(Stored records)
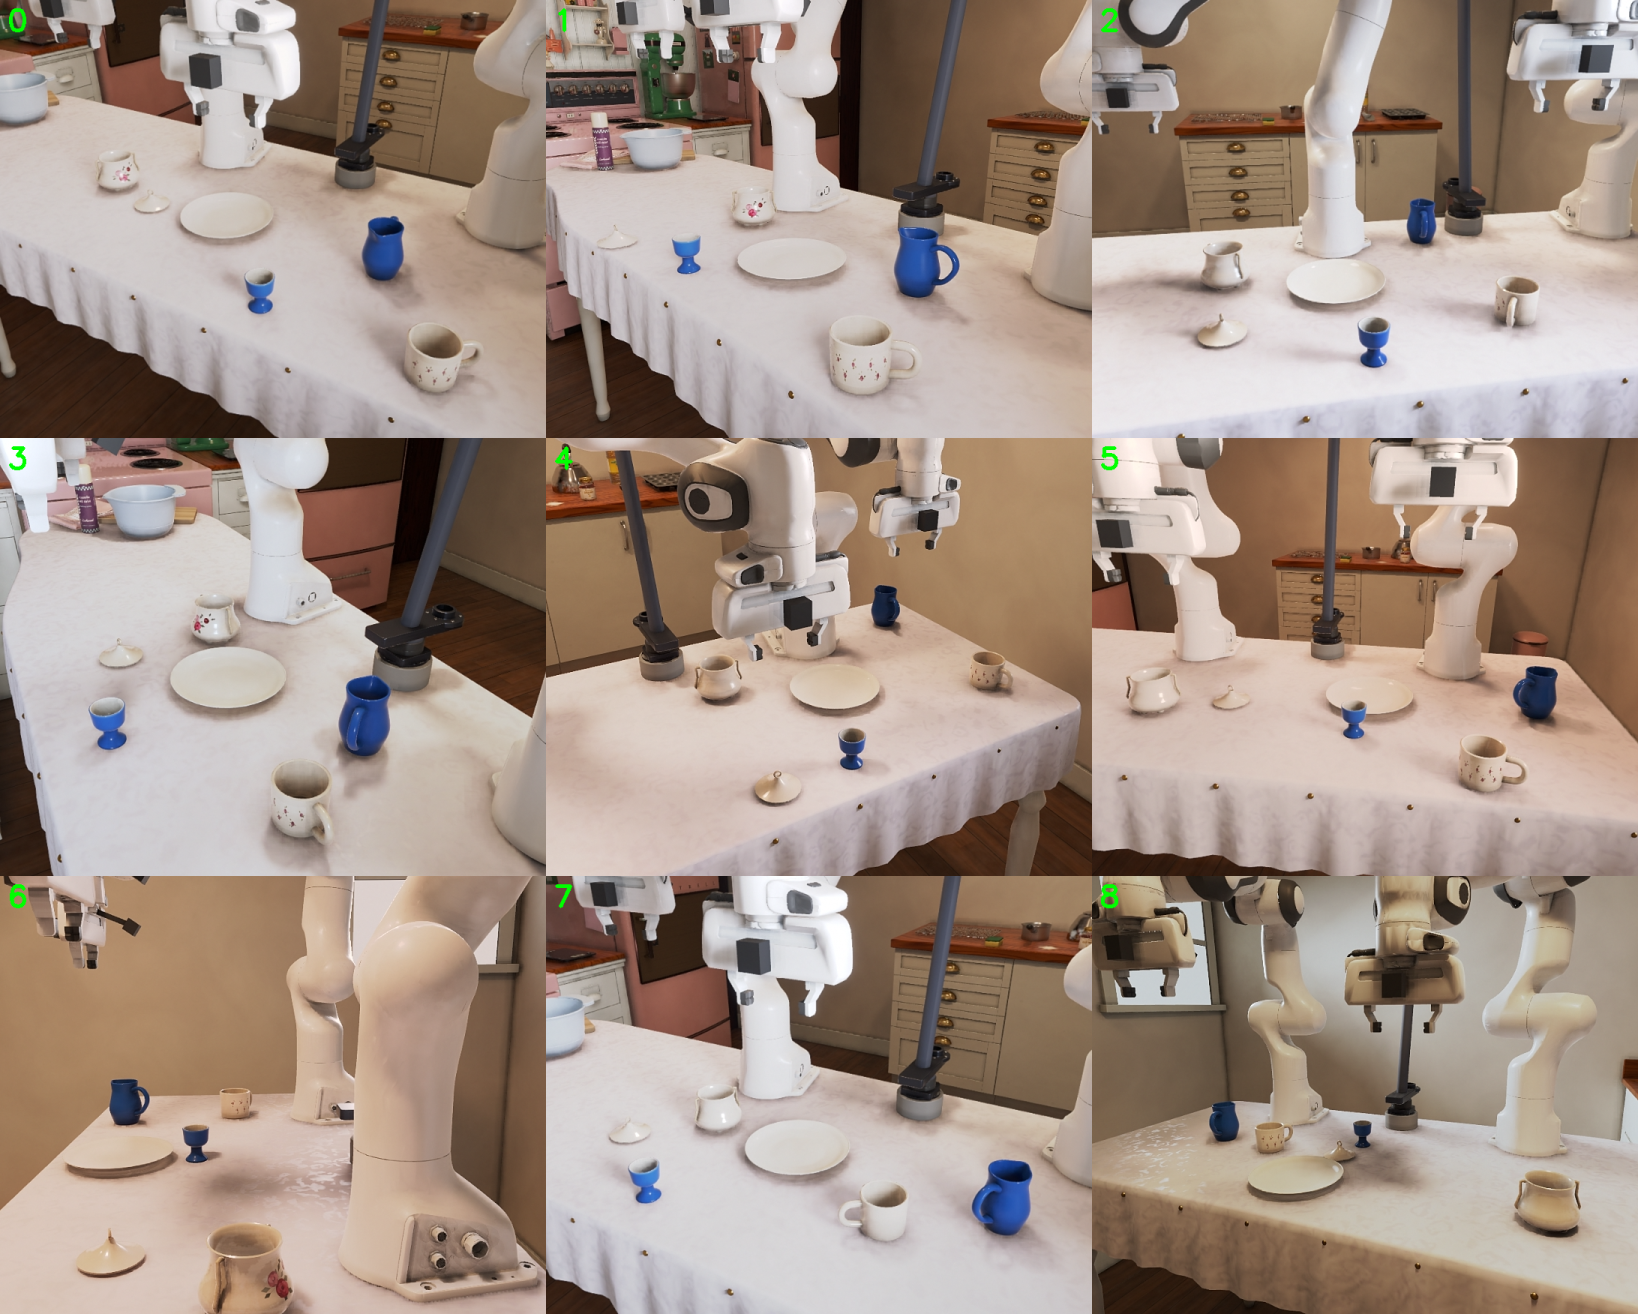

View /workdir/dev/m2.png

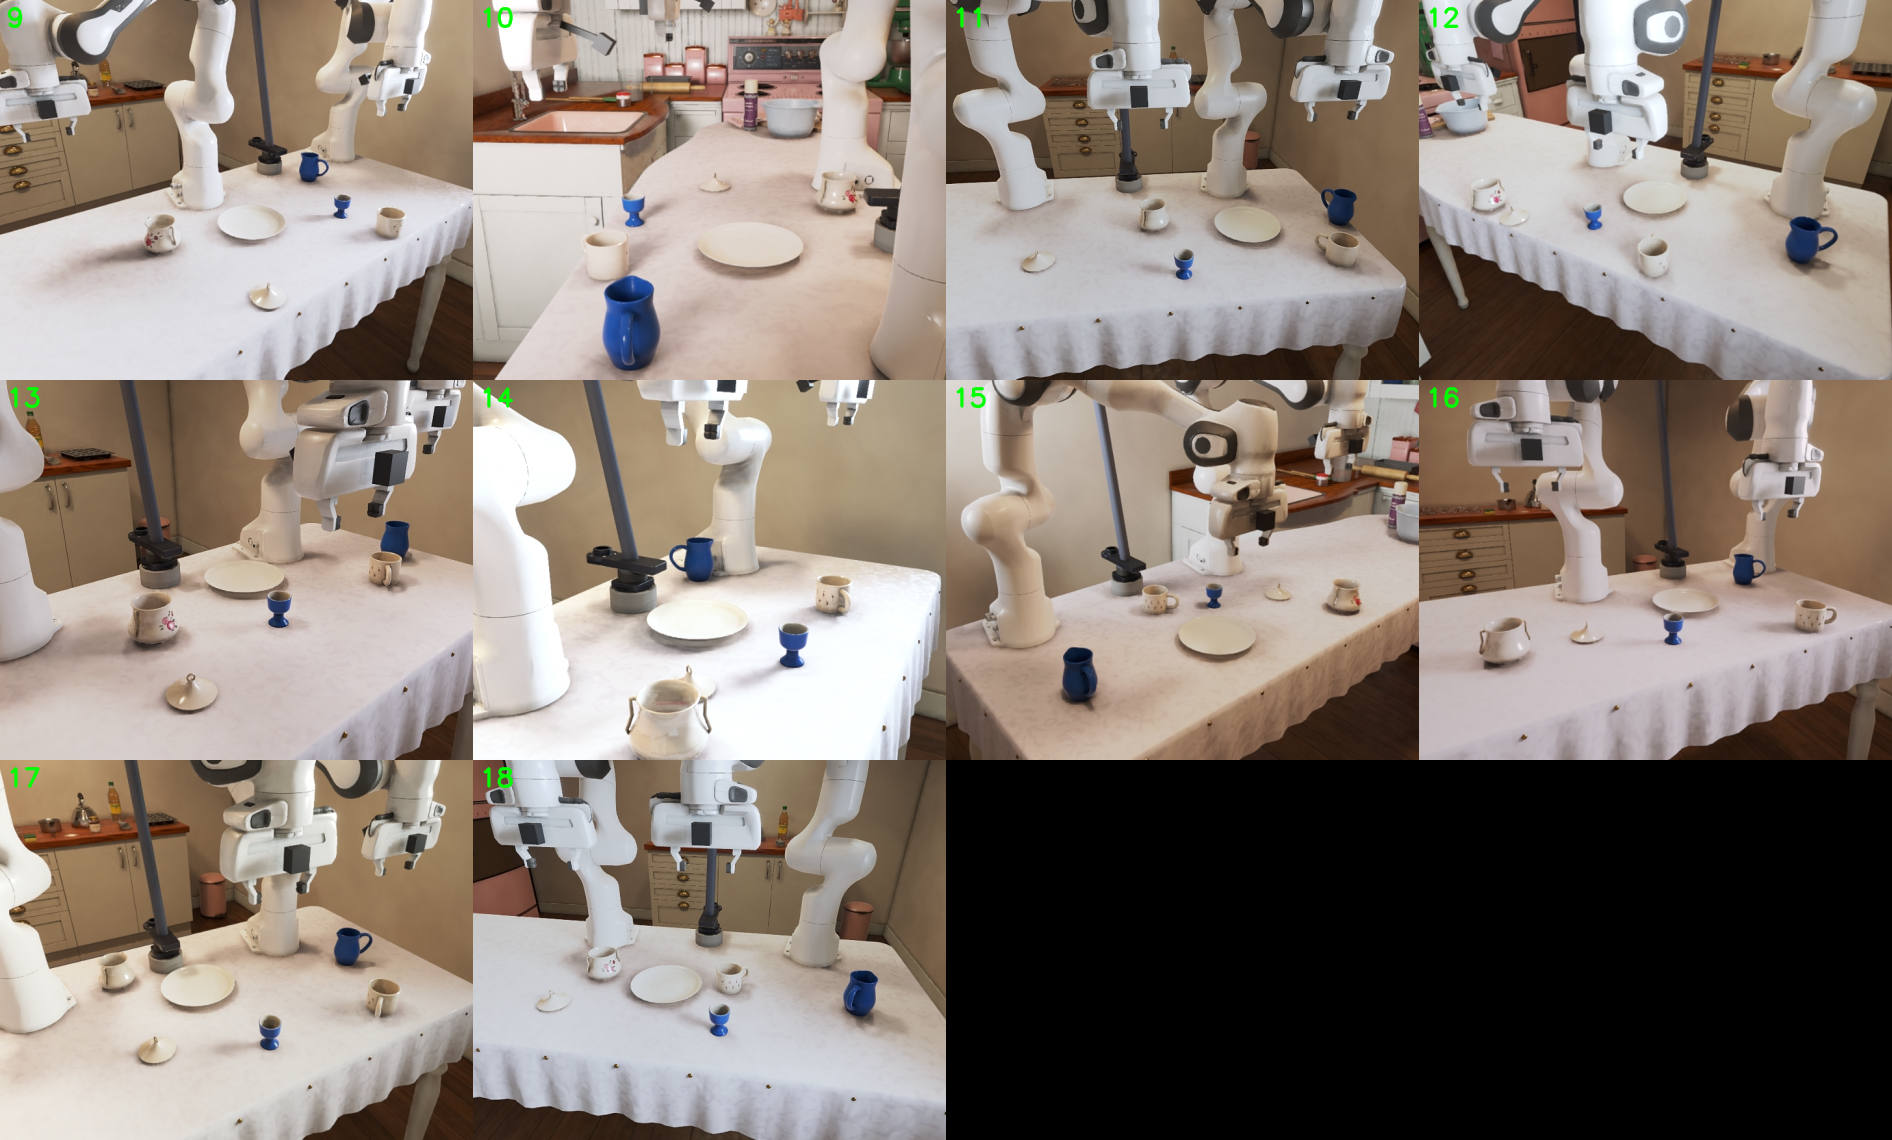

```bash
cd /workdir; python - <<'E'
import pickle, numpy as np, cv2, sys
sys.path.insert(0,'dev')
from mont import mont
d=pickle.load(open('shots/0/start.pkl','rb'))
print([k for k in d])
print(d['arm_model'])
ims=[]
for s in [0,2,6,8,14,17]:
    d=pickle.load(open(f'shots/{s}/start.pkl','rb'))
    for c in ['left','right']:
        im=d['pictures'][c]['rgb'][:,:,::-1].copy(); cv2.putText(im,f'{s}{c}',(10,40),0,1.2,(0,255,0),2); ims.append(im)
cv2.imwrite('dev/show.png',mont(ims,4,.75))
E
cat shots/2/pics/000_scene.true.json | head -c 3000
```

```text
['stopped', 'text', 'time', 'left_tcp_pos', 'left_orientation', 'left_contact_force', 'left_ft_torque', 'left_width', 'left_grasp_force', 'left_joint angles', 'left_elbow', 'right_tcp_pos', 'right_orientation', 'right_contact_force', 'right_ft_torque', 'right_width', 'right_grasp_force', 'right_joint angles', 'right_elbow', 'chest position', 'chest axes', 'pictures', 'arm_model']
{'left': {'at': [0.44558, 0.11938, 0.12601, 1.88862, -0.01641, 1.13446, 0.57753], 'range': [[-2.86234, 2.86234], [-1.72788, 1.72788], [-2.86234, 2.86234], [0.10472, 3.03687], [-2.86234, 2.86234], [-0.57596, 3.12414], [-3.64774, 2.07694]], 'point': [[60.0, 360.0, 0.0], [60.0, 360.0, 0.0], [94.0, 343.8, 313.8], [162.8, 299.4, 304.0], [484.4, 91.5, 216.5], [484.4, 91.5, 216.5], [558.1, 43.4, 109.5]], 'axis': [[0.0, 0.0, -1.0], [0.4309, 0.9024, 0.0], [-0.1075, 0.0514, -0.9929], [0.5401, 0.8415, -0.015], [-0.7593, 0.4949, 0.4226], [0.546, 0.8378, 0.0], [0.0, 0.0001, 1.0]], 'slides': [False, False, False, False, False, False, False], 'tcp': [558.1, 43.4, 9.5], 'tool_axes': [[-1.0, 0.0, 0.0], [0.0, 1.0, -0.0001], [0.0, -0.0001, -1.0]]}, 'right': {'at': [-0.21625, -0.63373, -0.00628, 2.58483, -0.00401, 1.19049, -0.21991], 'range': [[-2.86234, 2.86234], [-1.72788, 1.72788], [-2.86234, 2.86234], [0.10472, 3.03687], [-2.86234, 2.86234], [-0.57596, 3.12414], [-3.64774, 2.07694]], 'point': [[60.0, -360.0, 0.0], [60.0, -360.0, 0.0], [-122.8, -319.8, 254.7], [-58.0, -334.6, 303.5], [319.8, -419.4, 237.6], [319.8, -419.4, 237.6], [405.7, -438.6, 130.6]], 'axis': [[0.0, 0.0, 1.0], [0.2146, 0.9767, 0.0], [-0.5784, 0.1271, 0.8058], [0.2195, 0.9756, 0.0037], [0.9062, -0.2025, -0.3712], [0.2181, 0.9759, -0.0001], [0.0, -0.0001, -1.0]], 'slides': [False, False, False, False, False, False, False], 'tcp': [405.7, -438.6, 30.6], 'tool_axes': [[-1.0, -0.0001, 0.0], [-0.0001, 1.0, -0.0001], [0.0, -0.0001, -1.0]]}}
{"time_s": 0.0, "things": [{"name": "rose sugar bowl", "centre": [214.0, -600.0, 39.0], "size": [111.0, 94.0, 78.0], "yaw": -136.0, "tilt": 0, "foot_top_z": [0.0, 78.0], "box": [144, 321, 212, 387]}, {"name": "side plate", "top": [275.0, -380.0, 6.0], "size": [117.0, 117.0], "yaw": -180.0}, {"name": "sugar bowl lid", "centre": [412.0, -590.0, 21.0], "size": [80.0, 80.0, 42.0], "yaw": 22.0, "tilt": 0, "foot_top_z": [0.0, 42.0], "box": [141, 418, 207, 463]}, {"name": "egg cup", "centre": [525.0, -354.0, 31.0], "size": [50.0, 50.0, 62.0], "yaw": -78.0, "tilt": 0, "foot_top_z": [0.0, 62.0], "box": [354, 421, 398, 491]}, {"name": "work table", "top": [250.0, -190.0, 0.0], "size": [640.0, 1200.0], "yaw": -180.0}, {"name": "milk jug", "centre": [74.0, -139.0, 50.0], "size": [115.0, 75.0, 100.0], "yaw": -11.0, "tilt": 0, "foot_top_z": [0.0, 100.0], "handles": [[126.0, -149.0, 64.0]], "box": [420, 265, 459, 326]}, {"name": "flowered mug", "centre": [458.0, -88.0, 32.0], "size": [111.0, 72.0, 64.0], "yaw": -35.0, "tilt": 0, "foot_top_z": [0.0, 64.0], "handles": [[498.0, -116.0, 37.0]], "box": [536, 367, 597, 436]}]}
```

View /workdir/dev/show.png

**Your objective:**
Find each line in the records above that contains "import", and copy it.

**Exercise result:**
import pickle, numpy as np, cv2, sys
from mont import mont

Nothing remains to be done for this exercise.